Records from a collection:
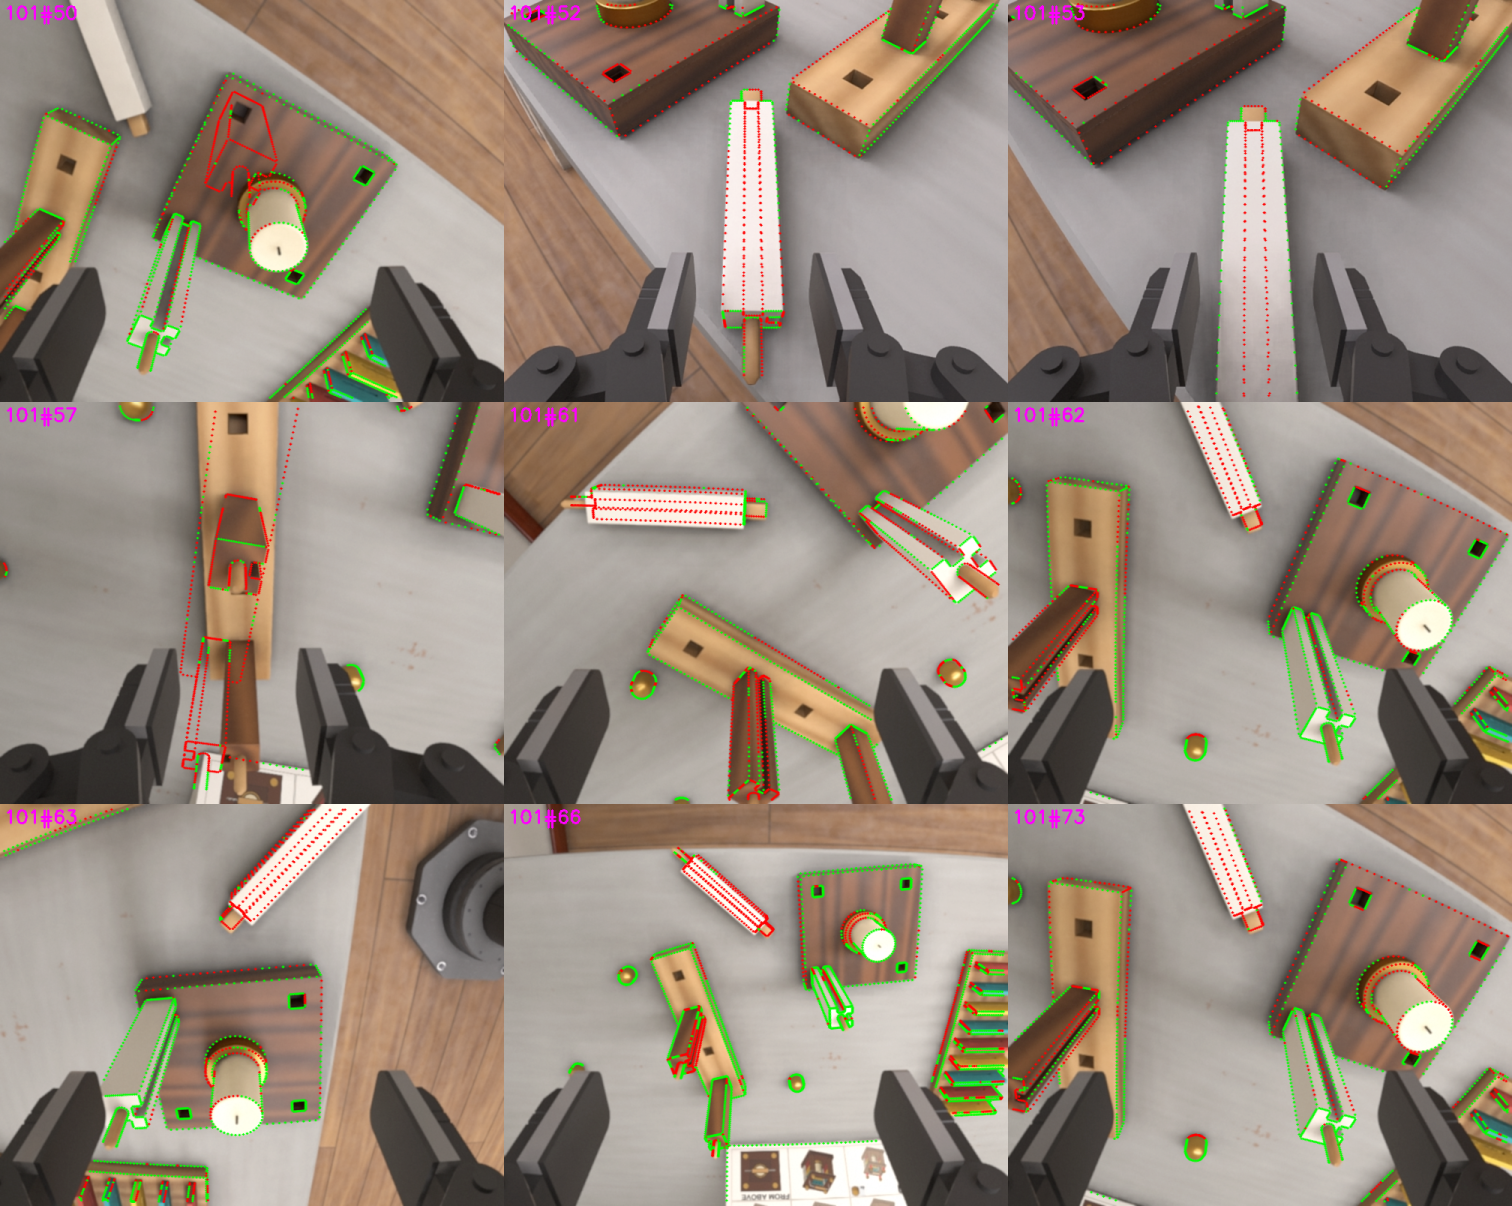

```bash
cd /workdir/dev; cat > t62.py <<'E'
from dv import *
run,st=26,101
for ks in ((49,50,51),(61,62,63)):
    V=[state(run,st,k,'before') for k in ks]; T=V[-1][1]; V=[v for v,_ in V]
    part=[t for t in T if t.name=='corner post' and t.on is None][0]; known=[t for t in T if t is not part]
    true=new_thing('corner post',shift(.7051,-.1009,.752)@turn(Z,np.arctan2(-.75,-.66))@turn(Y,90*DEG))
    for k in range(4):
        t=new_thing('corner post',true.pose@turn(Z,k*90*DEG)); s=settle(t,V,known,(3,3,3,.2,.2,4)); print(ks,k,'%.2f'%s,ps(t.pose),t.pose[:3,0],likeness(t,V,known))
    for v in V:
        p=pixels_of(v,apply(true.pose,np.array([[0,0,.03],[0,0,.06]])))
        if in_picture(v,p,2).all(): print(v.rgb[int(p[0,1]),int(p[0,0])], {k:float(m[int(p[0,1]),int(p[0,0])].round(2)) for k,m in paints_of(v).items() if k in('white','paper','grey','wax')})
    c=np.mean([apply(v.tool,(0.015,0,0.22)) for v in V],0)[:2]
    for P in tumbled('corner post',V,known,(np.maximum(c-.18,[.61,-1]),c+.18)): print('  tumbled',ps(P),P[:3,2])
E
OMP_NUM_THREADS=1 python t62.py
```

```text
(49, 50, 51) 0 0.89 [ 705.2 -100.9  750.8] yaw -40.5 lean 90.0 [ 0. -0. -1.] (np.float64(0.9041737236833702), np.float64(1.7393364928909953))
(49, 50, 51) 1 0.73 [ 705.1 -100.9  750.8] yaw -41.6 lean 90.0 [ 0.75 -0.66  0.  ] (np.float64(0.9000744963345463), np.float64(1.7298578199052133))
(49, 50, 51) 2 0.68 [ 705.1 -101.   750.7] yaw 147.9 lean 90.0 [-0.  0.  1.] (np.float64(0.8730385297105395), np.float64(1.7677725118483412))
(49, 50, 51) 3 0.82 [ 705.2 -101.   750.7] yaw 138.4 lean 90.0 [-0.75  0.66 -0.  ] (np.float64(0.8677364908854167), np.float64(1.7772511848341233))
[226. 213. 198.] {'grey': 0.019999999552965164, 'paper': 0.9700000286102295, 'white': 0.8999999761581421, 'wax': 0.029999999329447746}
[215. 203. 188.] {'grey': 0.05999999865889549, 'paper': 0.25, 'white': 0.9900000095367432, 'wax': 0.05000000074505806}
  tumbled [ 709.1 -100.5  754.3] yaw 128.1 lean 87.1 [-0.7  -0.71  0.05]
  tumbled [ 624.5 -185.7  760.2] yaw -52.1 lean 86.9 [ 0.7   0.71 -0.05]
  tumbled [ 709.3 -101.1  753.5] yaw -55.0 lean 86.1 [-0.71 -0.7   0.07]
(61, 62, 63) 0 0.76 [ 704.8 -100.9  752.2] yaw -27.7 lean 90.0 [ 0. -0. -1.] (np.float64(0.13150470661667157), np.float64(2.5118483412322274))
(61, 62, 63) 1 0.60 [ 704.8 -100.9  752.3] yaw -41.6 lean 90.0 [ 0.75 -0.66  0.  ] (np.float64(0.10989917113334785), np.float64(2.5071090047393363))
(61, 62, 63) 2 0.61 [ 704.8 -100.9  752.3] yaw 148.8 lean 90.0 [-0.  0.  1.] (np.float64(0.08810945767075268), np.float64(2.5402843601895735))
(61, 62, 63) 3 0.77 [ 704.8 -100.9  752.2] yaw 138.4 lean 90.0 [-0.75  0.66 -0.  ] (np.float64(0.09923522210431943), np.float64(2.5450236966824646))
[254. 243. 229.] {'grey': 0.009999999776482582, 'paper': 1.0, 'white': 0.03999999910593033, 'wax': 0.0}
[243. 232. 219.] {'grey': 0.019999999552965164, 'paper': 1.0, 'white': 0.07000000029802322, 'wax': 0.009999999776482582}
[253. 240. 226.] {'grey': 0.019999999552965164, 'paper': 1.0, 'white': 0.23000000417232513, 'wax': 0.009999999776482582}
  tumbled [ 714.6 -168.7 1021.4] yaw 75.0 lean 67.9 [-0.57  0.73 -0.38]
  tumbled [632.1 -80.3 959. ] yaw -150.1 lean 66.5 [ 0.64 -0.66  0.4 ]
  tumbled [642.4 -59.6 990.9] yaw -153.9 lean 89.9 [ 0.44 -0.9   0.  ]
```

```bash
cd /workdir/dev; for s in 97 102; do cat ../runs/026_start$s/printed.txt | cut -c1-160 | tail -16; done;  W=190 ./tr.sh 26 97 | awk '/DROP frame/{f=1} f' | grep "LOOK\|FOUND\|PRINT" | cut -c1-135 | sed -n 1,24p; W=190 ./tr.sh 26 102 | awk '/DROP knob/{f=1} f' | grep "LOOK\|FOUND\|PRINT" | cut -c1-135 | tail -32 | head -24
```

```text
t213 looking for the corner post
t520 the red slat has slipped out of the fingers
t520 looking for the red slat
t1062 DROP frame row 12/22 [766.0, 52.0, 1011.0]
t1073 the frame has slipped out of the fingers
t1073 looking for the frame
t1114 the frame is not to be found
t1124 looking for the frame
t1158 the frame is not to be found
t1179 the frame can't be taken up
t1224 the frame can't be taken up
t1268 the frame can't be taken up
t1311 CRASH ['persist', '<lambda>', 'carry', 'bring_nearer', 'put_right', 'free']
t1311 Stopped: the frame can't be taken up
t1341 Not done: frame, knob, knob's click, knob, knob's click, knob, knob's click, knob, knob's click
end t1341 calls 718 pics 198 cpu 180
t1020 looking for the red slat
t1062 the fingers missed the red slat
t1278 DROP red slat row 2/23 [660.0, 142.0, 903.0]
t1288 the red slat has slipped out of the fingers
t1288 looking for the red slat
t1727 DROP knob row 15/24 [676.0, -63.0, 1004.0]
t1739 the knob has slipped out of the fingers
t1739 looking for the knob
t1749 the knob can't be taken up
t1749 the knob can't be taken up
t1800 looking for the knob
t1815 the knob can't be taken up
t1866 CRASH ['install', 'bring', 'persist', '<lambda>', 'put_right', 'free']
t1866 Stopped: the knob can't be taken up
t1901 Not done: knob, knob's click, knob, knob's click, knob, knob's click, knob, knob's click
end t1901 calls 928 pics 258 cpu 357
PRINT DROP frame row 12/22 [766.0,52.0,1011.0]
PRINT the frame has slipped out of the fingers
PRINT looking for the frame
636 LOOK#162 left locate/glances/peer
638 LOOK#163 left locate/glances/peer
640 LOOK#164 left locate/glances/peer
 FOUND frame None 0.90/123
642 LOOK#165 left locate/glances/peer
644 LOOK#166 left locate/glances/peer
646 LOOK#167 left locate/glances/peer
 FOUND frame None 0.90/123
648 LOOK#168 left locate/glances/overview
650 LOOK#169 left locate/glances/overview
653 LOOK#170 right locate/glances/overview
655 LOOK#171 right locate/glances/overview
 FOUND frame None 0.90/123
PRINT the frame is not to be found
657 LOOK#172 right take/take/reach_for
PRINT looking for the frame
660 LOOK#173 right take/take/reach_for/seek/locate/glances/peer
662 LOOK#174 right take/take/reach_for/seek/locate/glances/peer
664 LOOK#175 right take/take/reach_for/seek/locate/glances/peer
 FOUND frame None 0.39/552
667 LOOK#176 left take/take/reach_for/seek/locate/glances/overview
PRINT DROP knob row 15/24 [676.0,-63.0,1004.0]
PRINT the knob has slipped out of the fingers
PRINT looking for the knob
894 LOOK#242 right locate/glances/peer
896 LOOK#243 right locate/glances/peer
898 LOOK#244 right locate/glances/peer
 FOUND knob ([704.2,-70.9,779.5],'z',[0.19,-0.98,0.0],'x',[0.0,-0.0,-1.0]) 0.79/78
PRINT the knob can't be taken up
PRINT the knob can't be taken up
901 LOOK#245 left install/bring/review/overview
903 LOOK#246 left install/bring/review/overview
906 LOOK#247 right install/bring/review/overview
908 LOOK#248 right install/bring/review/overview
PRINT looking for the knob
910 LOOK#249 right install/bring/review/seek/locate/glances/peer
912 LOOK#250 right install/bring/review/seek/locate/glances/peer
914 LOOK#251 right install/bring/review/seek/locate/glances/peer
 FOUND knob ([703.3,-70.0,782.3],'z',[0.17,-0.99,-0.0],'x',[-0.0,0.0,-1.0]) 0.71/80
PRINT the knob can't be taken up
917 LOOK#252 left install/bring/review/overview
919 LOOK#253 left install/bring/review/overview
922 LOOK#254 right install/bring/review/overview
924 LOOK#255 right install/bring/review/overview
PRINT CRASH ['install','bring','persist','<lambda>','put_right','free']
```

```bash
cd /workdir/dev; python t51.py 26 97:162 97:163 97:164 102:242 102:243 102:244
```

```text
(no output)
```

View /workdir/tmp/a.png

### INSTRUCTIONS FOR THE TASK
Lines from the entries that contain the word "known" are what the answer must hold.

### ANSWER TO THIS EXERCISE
    part=[t for t in T if t.name=='corner post' and t.on is None][0]; known=[t for t in T if t is not part]
        t=new_thing('corner post',true.pose@turn(Z,k*90*DEG)); s=settle(t,V,known,(3,3,3,.2,.2,4)); print(ks,k,'%.2f'%s,ps(t.pose),t.pose[:3,0],likeness(t,V,known))
    for P in tumbled('corner post',V,known,(np.maximum(c-.18,[.61,-1]),c+.18)): print('  tumbled',ps(P),P[:3,2])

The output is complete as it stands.